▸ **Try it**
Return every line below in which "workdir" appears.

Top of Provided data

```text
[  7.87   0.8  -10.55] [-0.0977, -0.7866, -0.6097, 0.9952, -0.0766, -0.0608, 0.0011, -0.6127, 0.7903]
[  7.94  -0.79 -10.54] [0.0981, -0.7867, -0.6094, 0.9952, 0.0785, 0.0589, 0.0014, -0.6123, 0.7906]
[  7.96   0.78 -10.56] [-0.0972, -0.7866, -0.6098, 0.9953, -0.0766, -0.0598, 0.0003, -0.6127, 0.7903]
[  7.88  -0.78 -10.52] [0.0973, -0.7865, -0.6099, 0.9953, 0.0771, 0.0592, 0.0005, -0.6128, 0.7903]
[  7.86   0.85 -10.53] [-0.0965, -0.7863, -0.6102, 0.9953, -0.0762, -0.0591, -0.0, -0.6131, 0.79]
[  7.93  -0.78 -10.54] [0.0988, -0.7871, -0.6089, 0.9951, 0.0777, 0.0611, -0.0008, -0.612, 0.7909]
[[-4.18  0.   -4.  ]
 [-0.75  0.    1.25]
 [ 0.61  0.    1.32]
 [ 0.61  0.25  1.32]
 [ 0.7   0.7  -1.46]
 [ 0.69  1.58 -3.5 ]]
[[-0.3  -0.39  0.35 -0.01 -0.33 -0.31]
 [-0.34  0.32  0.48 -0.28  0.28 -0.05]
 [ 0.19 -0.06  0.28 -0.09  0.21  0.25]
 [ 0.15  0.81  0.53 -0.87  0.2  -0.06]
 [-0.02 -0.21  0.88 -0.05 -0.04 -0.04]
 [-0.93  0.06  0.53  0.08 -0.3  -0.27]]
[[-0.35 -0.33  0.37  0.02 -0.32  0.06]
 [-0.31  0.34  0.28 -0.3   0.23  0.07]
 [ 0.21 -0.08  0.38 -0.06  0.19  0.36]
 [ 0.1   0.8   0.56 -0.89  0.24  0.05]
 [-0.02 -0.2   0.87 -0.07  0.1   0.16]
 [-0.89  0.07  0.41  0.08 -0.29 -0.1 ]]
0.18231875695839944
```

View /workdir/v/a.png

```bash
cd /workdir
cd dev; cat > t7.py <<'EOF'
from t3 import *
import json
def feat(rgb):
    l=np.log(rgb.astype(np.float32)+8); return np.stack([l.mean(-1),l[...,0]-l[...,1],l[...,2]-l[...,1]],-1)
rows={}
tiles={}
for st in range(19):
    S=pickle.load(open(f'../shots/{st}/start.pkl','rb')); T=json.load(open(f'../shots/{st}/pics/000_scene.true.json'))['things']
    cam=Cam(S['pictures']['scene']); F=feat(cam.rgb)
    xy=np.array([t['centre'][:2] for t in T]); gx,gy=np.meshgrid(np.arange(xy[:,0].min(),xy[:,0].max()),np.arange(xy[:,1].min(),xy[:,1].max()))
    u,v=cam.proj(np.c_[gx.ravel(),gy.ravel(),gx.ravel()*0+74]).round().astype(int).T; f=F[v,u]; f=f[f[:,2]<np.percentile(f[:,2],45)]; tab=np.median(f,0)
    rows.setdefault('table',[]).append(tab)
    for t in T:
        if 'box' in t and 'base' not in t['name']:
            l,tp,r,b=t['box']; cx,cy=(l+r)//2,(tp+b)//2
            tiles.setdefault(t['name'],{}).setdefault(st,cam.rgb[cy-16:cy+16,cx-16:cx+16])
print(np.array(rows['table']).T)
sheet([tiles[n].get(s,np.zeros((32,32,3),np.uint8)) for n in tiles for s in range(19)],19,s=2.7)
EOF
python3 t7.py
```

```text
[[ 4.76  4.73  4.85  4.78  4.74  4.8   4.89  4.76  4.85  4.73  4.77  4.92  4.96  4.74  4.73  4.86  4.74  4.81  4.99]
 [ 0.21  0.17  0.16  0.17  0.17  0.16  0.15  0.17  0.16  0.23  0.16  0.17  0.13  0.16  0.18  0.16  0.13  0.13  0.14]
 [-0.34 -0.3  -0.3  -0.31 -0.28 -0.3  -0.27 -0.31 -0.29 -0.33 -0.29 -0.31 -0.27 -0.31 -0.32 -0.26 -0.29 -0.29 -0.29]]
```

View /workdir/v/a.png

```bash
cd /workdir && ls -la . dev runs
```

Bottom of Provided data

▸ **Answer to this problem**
View /workdir/v/a.png
cd /workdir
View /workdir/v/a.png
cd /workdir && ls -la . dev runs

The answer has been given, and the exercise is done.